In this future of low emissions public transport how do you stop the pleasure of traveling abroad in comfort and with the freedom to explore on a whim becoming once again something only the wealthy can enjoy? Because that's what's likely to happen once you price out the masses from owning private cars/vans, and expect public transport to take precedence. If every popular destination is to have sufficient pools of individual hire vehicles - presumably with the much reduced lifespan typical of current hire vehicles (who wants to hire a 10-year old vehicle) - then how is this really any better than individual ownership of the same vehicles? If reduced private ownership is really going to be pushed as a serious policy then the most likely outcome I can see is reduced freedom for all but the wealthy, who'll continue to do whatever they please.
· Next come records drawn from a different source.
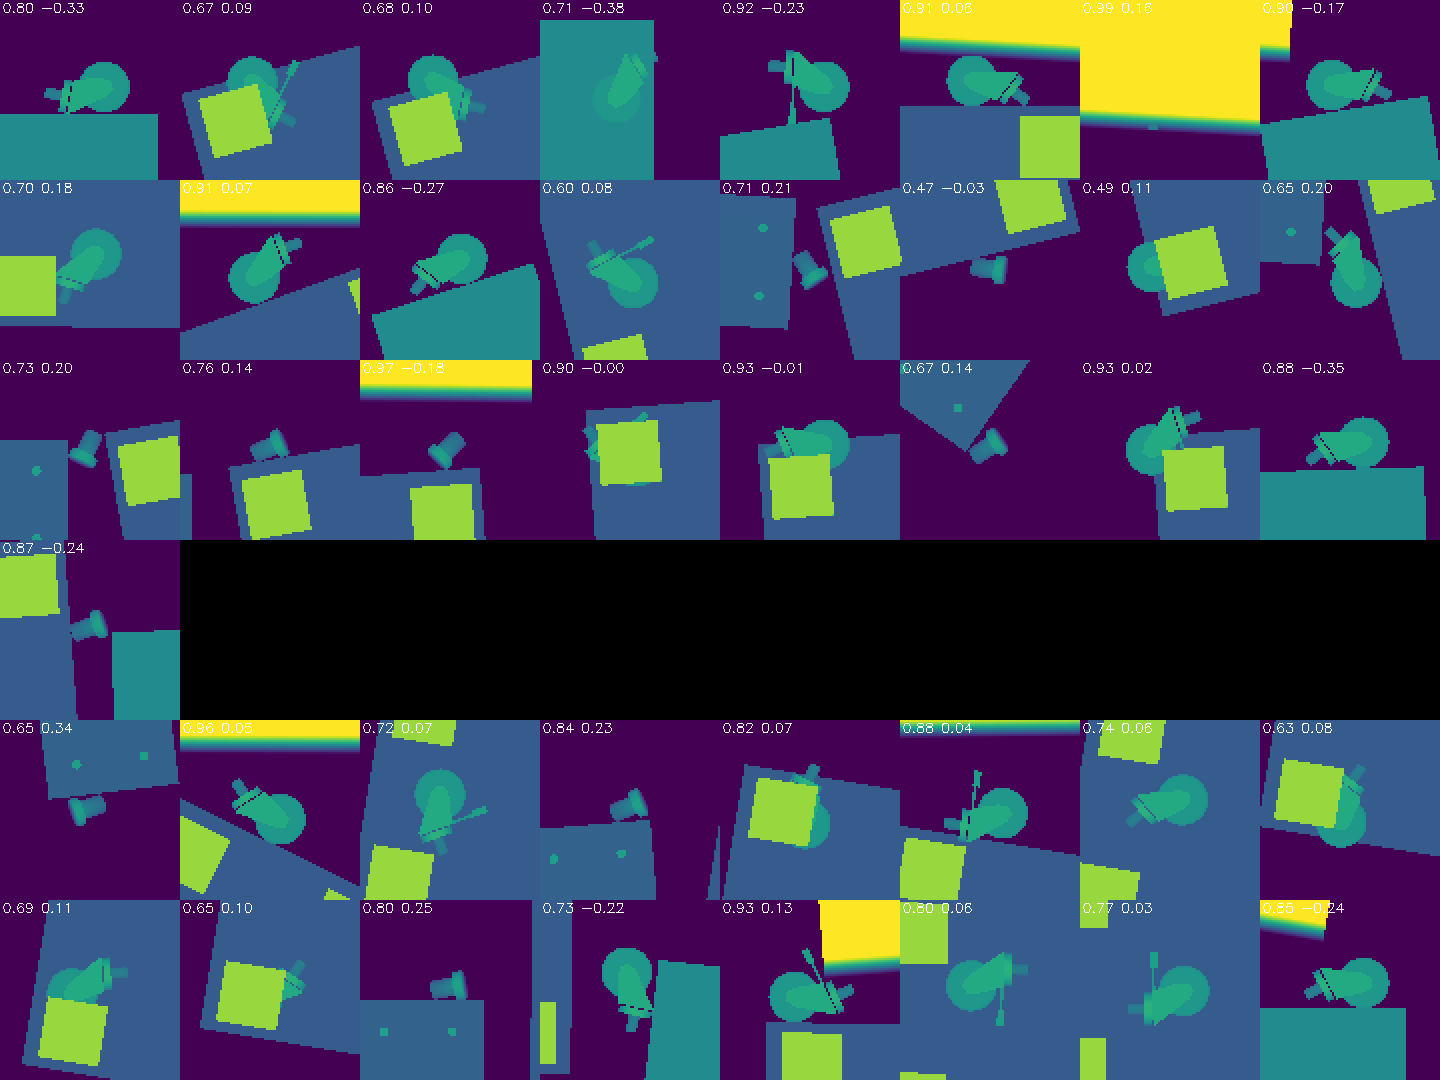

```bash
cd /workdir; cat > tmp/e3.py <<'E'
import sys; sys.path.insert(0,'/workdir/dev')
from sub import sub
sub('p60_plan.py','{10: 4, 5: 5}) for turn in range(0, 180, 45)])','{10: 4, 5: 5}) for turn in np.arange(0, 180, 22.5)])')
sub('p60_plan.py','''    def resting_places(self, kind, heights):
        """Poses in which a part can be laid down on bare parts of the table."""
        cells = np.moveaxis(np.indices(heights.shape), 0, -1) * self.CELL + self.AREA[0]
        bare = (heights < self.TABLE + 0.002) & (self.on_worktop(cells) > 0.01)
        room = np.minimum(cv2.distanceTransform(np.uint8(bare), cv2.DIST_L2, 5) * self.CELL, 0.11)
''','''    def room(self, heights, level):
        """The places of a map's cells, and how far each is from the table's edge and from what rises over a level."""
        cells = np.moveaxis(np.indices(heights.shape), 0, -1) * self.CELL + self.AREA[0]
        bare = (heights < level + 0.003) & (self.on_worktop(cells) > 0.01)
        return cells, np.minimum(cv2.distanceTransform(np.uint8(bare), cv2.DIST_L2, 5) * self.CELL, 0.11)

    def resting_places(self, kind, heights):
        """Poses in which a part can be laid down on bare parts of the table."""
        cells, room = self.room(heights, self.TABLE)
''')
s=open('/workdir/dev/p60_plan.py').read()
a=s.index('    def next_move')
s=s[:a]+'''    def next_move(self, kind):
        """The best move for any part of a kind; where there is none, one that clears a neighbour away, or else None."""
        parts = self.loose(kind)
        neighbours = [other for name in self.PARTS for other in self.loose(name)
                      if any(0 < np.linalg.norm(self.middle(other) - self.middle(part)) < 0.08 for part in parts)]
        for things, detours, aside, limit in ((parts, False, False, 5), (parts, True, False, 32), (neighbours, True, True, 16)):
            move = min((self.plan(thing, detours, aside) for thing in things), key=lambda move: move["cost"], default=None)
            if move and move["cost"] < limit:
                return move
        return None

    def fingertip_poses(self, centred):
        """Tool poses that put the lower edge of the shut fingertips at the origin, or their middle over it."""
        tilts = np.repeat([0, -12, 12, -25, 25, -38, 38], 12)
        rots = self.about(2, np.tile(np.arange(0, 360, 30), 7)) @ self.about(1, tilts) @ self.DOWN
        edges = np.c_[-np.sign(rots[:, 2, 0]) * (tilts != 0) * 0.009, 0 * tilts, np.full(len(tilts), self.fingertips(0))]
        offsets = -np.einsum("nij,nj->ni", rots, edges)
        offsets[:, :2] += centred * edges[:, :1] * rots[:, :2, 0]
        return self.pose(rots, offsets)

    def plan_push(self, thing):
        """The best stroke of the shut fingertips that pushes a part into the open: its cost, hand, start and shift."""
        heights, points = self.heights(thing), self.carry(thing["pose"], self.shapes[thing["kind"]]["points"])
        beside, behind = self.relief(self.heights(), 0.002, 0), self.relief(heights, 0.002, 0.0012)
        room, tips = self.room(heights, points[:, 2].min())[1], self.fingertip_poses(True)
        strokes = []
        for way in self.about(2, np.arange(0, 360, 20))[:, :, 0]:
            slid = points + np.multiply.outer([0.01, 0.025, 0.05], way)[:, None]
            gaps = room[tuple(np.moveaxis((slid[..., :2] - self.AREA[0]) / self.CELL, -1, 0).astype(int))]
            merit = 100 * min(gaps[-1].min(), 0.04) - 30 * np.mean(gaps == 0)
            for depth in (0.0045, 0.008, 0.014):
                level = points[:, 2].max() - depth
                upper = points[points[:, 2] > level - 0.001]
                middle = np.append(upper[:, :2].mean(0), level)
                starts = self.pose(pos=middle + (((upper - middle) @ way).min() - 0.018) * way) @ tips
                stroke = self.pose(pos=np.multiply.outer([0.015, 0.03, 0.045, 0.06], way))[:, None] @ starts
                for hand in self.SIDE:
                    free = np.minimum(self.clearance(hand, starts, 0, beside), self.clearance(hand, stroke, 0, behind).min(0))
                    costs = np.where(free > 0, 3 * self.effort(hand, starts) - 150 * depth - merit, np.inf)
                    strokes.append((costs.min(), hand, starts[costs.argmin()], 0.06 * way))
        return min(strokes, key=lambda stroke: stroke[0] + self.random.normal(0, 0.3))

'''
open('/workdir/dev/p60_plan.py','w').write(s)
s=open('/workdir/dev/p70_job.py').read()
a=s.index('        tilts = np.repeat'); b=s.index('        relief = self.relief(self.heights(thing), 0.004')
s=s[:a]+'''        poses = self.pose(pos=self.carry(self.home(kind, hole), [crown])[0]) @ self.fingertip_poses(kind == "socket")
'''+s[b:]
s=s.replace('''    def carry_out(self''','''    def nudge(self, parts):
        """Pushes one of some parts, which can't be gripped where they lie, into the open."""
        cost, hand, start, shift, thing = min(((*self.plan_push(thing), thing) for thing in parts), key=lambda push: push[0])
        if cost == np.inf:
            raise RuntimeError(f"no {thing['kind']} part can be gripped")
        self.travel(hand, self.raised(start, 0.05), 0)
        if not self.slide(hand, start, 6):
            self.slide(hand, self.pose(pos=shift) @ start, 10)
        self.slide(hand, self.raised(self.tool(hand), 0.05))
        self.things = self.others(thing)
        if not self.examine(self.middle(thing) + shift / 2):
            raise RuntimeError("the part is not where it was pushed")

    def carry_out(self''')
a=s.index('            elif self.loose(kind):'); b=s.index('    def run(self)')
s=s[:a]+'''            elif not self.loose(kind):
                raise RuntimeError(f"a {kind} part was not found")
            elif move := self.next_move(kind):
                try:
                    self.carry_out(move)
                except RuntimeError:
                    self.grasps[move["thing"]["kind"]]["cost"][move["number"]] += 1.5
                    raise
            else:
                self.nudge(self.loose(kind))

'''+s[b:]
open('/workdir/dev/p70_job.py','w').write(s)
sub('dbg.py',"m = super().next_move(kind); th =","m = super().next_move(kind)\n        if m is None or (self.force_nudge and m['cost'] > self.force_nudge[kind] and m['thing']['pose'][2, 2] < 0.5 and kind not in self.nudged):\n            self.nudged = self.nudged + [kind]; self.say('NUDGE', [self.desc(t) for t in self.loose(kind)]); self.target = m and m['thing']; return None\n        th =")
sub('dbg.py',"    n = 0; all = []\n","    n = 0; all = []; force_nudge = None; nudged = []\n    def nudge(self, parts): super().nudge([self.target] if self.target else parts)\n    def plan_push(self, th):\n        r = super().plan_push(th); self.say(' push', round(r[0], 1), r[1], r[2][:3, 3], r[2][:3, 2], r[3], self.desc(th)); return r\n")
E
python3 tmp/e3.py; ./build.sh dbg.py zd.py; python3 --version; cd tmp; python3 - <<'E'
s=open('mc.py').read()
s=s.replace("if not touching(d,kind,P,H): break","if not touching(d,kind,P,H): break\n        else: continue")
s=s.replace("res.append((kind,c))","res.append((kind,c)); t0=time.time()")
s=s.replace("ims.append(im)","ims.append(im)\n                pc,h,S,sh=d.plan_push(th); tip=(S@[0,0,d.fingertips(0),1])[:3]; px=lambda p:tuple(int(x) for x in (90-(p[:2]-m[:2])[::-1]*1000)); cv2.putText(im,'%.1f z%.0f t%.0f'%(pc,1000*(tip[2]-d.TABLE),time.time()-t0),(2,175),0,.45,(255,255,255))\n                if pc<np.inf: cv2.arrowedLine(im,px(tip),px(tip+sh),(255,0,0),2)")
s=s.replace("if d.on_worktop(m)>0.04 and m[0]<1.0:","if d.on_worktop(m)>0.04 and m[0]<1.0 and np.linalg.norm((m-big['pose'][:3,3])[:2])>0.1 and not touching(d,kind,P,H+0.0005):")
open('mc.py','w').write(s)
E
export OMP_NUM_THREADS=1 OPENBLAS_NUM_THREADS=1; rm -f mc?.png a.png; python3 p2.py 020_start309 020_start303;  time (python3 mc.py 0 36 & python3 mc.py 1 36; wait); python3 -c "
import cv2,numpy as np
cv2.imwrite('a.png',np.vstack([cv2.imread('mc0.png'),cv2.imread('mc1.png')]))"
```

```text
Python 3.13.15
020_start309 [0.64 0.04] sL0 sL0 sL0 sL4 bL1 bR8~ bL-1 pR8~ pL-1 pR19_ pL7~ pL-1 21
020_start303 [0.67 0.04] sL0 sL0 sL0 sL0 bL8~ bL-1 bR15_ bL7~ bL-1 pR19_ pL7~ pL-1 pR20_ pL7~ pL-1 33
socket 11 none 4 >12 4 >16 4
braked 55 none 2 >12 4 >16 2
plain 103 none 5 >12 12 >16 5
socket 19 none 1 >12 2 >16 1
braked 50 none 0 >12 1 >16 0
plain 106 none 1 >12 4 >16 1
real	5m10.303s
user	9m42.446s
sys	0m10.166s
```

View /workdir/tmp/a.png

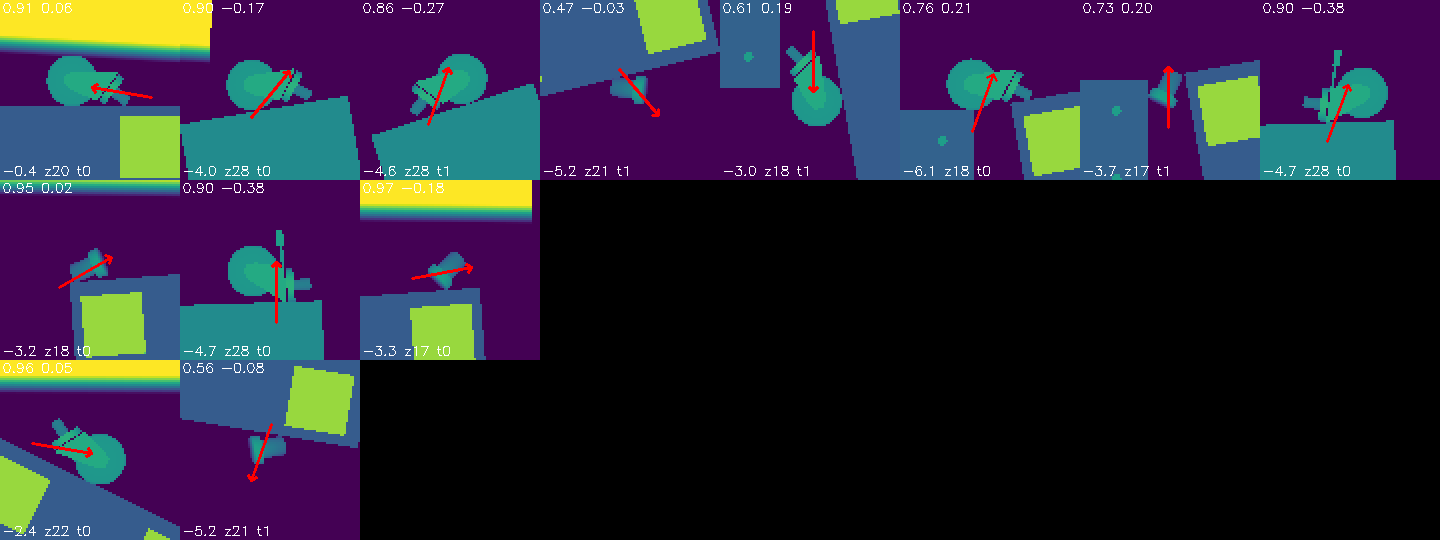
I think the habit that is trying to be broken is the default of car use for the majority of journeys; commuting to workplace, shopping and urban recreation. For "rural recreation" not serviced by regular routes, there would be co-operative vehicle use.When on holiday you would like to think people would adopt the same familiar pattern. Use public transport when you can, hire an EV on the days needed.
From what I’ve seen from Tesla previously I think the idea is that you reduce the overall amount of cars by people only having them when they need them. So for example if you needed a car from the airport to your digs, then the next day to take you to Ceuse in the morning and take you back to your digs in the evening, you’d get this, but the rest of the day that car would be off ferrying other people about. Obviously there’s a lot to work out in the detail and a lot of this will come down to the legality of cars driving themselves around, but such a system could reduce the amount of cars required massively.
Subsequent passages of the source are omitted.